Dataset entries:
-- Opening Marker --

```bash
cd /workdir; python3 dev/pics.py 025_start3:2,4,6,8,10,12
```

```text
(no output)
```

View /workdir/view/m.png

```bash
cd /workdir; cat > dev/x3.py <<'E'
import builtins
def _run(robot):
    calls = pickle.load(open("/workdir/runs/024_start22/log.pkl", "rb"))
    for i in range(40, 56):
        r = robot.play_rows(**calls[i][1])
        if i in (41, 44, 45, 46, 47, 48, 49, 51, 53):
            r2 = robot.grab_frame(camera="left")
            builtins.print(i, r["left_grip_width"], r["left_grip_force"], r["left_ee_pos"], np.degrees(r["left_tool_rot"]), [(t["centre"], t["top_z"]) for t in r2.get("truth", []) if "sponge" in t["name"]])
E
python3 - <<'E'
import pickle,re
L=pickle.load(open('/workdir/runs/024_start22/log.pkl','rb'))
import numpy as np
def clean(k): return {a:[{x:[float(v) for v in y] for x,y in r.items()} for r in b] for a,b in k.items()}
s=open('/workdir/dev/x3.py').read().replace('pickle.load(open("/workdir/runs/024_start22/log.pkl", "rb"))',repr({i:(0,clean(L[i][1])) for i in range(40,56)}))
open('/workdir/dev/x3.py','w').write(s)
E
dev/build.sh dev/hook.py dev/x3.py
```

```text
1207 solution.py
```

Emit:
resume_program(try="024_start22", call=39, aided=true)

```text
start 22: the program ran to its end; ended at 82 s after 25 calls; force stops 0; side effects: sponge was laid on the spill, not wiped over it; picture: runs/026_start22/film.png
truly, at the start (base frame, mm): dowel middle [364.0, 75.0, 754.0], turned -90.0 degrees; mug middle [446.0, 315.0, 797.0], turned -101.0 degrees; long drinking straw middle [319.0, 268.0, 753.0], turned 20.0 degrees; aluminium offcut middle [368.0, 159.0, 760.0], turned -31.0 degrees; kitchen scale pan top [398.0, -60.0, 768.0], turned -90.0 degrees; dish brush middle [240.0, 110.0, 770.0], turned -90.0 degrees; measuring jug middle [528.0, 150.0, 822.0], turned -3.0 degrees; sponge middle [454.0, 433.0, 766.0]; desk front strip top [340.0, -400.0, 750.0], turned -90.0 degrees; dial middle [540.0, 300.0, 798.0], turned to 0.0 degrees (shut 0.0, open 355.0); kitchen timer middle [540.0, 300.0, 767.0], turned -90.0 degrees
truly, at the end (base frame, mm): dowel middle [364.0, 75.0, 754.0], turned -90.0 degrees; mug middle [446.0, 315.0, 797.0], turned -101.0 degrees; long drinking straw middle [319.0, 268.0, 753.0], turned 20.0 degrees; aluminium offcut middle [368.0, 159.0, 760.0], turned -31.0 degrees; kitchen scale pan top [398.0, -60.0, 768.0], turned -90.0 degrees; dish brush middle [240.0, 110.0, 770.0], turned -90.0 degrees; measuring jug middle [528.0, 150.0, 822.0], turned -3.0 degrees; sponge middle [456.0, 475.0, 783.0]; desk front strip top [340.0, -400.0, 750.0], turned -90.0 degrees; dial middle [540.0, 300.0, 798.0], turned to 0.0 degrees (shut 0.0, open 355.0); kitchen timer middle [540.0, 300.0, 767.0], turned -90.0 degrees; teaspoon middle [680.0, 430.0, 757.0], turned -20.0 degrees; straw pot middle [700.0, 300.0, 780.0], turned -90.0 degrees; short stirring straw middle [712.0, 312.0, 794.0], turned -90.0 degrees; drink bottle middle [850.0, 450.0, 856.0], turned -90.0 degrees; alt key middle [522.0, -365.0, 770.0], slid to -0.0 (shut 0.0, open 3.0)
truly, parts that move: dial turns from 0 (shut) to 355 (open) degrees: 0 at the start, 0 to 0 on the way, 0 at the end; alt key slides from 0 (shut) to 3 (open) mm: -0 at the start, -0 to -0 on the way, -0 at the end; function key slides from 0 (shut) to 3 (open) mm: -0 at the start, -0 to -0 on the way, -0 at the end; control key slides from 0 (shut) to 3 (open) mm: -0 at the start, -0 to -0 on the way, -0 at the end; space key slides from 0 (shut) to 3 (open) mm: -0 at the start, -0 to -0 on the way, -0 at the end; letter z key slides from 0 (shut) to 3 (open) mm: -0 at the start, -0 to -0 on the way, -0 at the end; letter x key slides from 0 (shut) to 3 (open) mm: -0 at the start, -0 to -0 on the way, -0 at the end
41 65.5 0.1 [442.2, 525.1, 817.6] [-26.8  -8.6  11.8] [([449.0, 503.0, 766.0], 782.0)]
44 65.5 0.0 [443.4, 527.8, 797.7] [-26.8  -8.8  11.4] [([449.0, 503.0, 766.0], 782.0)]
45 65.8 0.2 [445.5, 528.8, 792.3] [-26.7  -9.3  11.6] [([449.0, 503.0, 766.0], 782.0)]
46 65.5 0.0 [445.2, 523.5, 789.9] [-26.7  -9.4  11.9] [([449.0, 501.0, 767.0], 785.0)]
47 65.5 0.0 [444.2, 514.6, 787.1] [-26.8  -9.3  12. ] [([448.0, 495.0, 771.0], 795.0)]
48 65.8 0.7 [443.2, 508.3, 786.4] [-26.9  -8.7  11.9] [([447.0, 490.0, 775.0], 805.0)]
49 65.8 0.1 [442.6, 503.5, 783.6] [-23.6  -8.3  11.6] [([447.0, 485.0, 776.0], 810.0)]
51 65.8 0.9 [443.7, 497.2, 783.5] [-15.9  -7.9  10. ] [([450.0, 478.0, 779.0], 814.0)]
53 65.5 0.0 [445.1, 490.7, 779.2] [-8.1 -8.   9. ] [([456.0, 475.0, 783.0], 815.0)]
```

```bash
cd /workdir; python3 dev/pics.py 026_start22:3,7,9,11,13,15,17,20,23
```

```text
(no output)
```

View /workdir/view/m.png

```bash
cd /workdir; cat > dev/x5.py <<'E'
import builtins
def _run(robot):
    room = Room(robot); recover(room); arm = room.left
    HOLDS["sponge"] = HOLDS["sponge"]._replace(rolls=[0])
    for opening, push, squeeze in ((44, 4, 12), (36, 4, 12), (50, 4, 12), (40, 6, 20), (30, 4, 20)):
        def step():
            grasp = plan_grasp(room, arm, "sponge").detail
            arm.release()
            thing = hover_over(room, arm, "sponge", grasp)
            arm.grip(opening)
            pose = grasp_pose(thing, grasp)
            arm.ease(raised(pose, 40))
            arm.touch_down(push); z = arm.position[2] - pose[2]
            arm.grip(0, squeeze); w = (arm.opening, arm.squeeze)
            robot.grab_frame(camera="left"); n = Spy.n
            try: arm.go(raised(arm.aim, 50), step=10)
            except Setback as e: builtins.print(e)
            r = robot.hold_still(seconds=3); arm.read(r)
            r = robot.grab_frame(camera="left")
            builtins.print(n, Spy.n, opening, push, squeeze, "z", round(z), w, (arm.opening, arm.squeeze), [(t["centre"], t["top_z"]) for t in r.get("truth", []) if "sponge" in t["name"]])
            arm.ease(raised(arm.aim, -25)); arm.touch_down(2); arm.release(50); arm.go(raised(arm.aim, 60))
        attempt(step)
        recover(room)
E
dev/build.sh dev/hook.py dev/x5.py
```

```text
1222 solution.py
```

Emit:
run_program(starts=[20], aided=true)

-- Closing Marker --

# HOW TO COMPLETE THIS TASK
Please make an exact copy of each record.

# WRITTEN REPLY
```bash
cd /workdir; python3 dev/pics.py 025_start3:2,4,6,8,10,12
```

```text
(no output)
```

View /workdir/view/m.png

```bash
cd /workdir; cat > dev/x3.py <<'E'
import builtins
def _run(robot):
    calls = pickle.load(open("/workdir/runs/024_start22/log.pkl", "rb"))
    for i in range(40, 56):
        r = robot.play_rows(**calls[i][1])
        if i in (41, 44, 45, 46, 47, 48, 49, 51, 53):
            r2 = robot.grab_frame(camera="left")
            builtins.print(i, r["left_grip_width"], r["left_grip_force"], r["left_ee_pos"], np.degrees(r["left_tool_rot"]), [(t["centre"], t["top_z"]) for t in r2.get("truth", []) if "sponge" in t["name"]])
E
python3 - <<'E'
import pickle,re
L=pickle.load(open('/workdir/runs/024_start22/log.pkl','rb'))
import numpy as np
def clean(k): return {a:[{x:[float(v) for v in y] for x,y in r.items()} for r in b] for a,b in k.items()}
s=open('/workdir/dev/x3.py').read().replace('pickle.load(open("/workdir/runs/024_start22/log.pkl", "rb"))',repr({i:(0,clean(L[i][1])) for i in range(40,56)}))
open('/workdir/dev/x3.py','w').write(s)
E
dev/build.sh dev/hook.py dev/x3.py
```

```text
1207 solution.py
```

Emit:
resume_program(try="024_start22", call=39, aided=true)

```text
start 22: the program ran to its end; ended at 82 s after 25 calls; force stops 0; side effects: sponge was laid on the spill, not wiped over it; picture: runs/026_start22/film.png
truly, at the start (base frame, mm): dowel middle [364.0, 75.0, 754.0], turned -90.0 degrees; mug middle [446.0, 315.0, 797.0], turned -101.0 degrees; long drinking straw middle [319.0, 268.0, 753.0], turned 20.0 degrees; aluminium offcut middle [368.0, 159.0, 760.0], turned -31.0 degrees; kitchen scale pan top [398.0, -60.0, 768.0], turned -90.0 degrees; dish brush middle [240.0, 110.0, 770.0], turned -90.0 degrees; measuring jug middle [528.0, 150.0, 822.0], turned -3.0 degrees; sponge middle [454.0, 433.0, 766.0]; desk front strip top [340.0, -400.0, 750.0], turned -90.0 degrees; dial middle [540.0, 300.0, 798.0], turned to 0.0 degrees (shut 0.0, open 355.0); kitchen timer middle [540.0, 300.0, 767.0], turned -90.0 degrees
truly, at the end (base frame, mm): dowel middle [364.0, 75.0, 754.0], turned -90.0 degrees; mug middle [446.0, 315.0, 797.0], turned -101.0 degrees; long drinking straw middle [319.0, 268.0, 753.0], turned 20.0 degrees; aluminium offcut middle [368.0, 159.0, 760.0], turned -31.0 degrees; kitchen scale pan top [398.0, -60.0, 768.0], turned -90.0 degrees; dish brush middle [240.0, 110.0, 770.0], turned -90.0 degrees; measuring jug middle [528.0, 150.0, 822.0], turned -3.0 degrees; sponge middle [456.0, 475.0, 783.0]; desk front strip top [340.0, -400.0, 750.0], turned -90.0 degrees; dial middle [540.0, 300.0, 798.0], turned to 0.0 degrees (shut 0.0, open 355.0); kitchen timer middle [540.0, 300.0, 767.0], turned -90.0 degrees; teaspoon middle [680.0, 430.0, 757.0], turned -20.0 degrees; straw pot middle [700.0, 300.0, 780.0], turned -90.0 degrees; short stirring straw middle [712.0, 312.0, 794.0], turned -90.0 degrees; drink bottle middle [850.0, 450.0, 856.0], turned -90.0 degrees; alt key middle [522.0, -365.0, 770.0], slid to -0.0 (shut 0.0, open 3.0)
truly, parts that move: dial turns from 0 (shut) to 355 (open) degrees: 0 at the start, 0 to 0 on the way, 0 at the end; alt key slides from 0 (shut) to 3 (open) mm: -0 at the start, -0 to -0 on the way, -0 at the end; function key slides from 0 (shut) to 3 (open) mm: -0 at the start, -0 to -0 on the way, -0 at the end; control key slides from 0 (shut) to 3 (open) mm: -0 at the start, -0 to -0 on the way, -0 at the end; space key slides from 0 (shut) to 3 (open) mm: -0 at the start, -0 to -0 on the way, -0 at the end; letter z key slides from 0 (shut) to 3 (open) mm: -0 at the start, -0 to -0 on the way, -0 at the end; letter x key slides from 0 (shut) to 3 (open) mm: -0 at the start, -0 to -0 on the way, -0 at the end
41 65.5 0.1 [442.2, 525.1, 817.6] [-26.8  -8.6  11.8] [([449.0, 503.0, 766.0], 782.0)]
44 65.5 0.0 [443.4, 527.8, 797.7] [-26.8  -8.8  11.4] [([449.0, 503.0, 766.0], 782.0)]
45 65.8 0.2 [445.5, 528.8, 792.3] [-26.7  -9.3  11.6] [([449.0, 503.0, 766.0], 782.0)]
46 65.5 0.0 [445.2, 523.5, 789.9] [-26.7  -9.4  11.9] [([449.0, 501.0, 767.0], 785.0)]
47 65.5 0.0 [444.2, 514.6, 787.1] [-26.8  -9.3  12. ] [([448.0, 495.0, 771.0], 795.0)]
48 65.8 0.7 [443.2, 508.3, 786.4] [-26.9  -8.7  11.9] [([447.0, 490.0, 775.0], 805.0)]
49 65.8 0.1 [442.6, 503.5, 783.6] [-23.6  -8.3  11.6] [([447.0, 485.0, 776.0], 810.0)]
51 65.8 0.9 [443.7, 497.2, 783.5] [-15.9  -7.9  10. ] [([450.0, 478.0, 779.0], 814.0)]
53 65.5 0.0 [445.1, 490.7, 779.2] [-8.1 -8.   9. ] [([456.0, 475.0, 783.0], 815.0)]
```

```bash
cd /workdir; python3 dev/pics.py 026_start22:3,7,9,11,13,15,17,20,23
```

```text
(no output)
```

View /workdir/view/m.png

```bash
cd /workdir; cat > dev/x5.py <<'E'
import builtins
def _run(robot):
    room = Room(robot); recover(room); arm = room.left
    HOLDS["sponge"] = HOLDS["sponge"]._replace(rolls=[0])
    for opening, push, squeeze in ((44, 4, 12), (36, 4, 12), (50, 4, 12), (40, 6, 20), (30, 4, 20)):
        def step():
            grasp = plan_grasp(room, arm, "sponge").detail
            arm.release()
            thing = hover_over(room, arm, "sponge", grasp)
            arm.grip(opening)
            pose = grasp_pose(thing, grasp)
            arm.ease(raised(pose, 40))
            arm.touch_down(push); z = arm.position[2] - pose[2]
            arm.grip(0, squeeze); w = (arm.opening, arm.squeeze)
            robot.grab_frame(camera="left"); n = Spy.n
            try: arm.go(raised(arm.aim, 50), step=10)
            except Setback as e: builtins.print(e)
            r = robot.hold_still(seconds=3); arm.read(r)
            r = robot.grab_frame(camera="left")
            builtins.print(n, Spy.n, opening, push, squeeze, "z", round(z), w, (arm.opening, arm.squeeze), [(t["centre"], t["top_z"]) for t in r.get("truth", []) if "sponge" in t["name"]])
            arm.ease(raised(arm.aim, -25)); arm.touch_down(2); arm.release(50); arm.go(raised(arm.aim, 60))
        attempt(step)
        recover(room)
E
dev/build.sh dev/hook.py dev/x5.py
```

```text
1222 solution.py
```

Emit:
run_program(starts=[20], aided=true)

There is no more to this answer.